The Sainte Chapelle and the Construction of Sacral Monarchy

The Sainte Chapelle and the Construction of Sacral Monarchy
Author: Meredith Cohen
Publsiher: Cambridge University Press
Total Pages: 321
Release: 2014-11-24
Genre: History
ISBN: 9781139952316

Download The Sainte Chapelle and the Construction of Sacral Monarchy Book in PDF, Epub and Kindle

This book offers a novel perspective on one of the most important monuments of French Gothic architecture, the Sainte-Chapelle, constructed in Paris by King Louis IX of France between 1239 and 1248 especially to hold and to celebrate Christ's Crown of Thorns.
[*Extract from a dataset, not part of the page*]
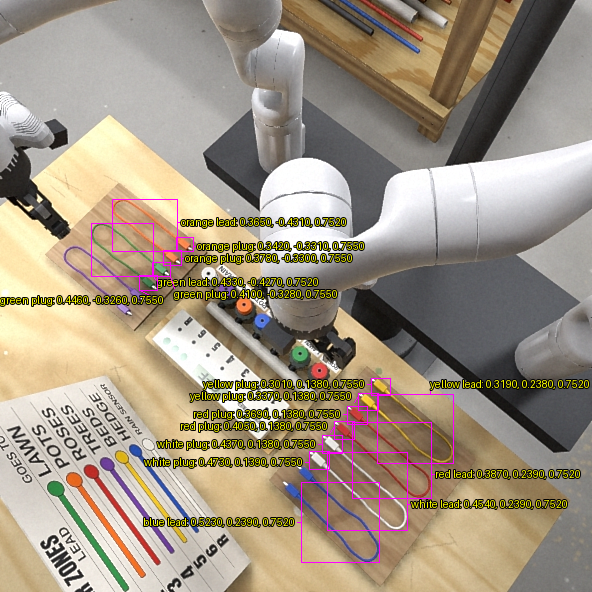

Meredith Cohen argues that the chapel's architecture, decoration, and use conveyed the notion of sacral kingship to its audience in Paris and in greater Europe, thereby implicitly elevating the French king to the level of suzerain, and establishing an early visual precedent for the political theories of royal sovereignty and French absolutism. By setting the chapel within its broader urban and royal contexts, this book offers new insight into royal representation and the rise of Paris as a political and cultural capital in the thirteenth century.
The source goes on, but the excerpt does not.